SAĞLIK

Aşırı şeker tüketenlere kötü haber! Diyabet salgını yolda

Obeziteye bağlı Tip-2 diyabet, özellikle çocuklar arasında hızla artıyor. Sağlıksız beslenme ve hareketsizlik, diyabetin gelecekteki en büyük tehditlerinden biri olacak. Uzmanlar, erken tedbir alınmadığı takdirde salgının daha da büyüyeceğini belirtiyor.

Abone Ol

Obeziteye bağlı Tip-2 diyabet, son yıllarda özellikle çocuklar arasında artan bir sorun haline geldi. Bunun en önemli nedeni, sağlıksız gıdalara kolay erişim ve bu gıdaların daha ekonomik olması. Büyük şehirlerdeki yaşam tarzı da durumu daha da kötüleştiriyor. Hareketsiz yaşam ve sağlıklı gıdalara ulaşımın zorluğu, hazır gıda tüketiminin artmasına yol açıyor ve bu durum, obeziteye bağlı diyabetin temel nedenlerini oluşturuyor.
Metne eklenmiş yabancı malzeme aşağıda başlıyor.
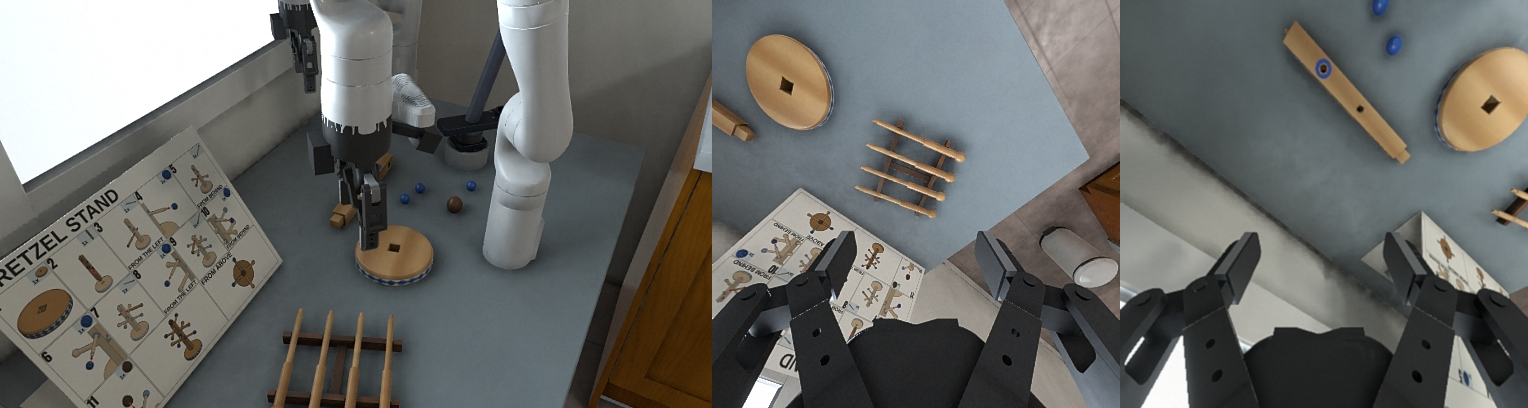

Diyabet, tüm yaş gruplarını etkileyebilen bir hastalık. Özellikle sağlıksız beslenme ve egzersiz eksikliği, hastalığın gelişmesini hızlandırıyor. Diyabetin tiplerinden biri olan Tip-2 diyabet, özellikle fazla şeker tüketimi ve kan şekerinin düzensizliği nedeniyle ortaya çıkıyor. Şekerli ve nişasta bazlı şeker içeren gıdaların fazla tüketilmesi, bu hastalığın seyrini hızlandırabiliyor.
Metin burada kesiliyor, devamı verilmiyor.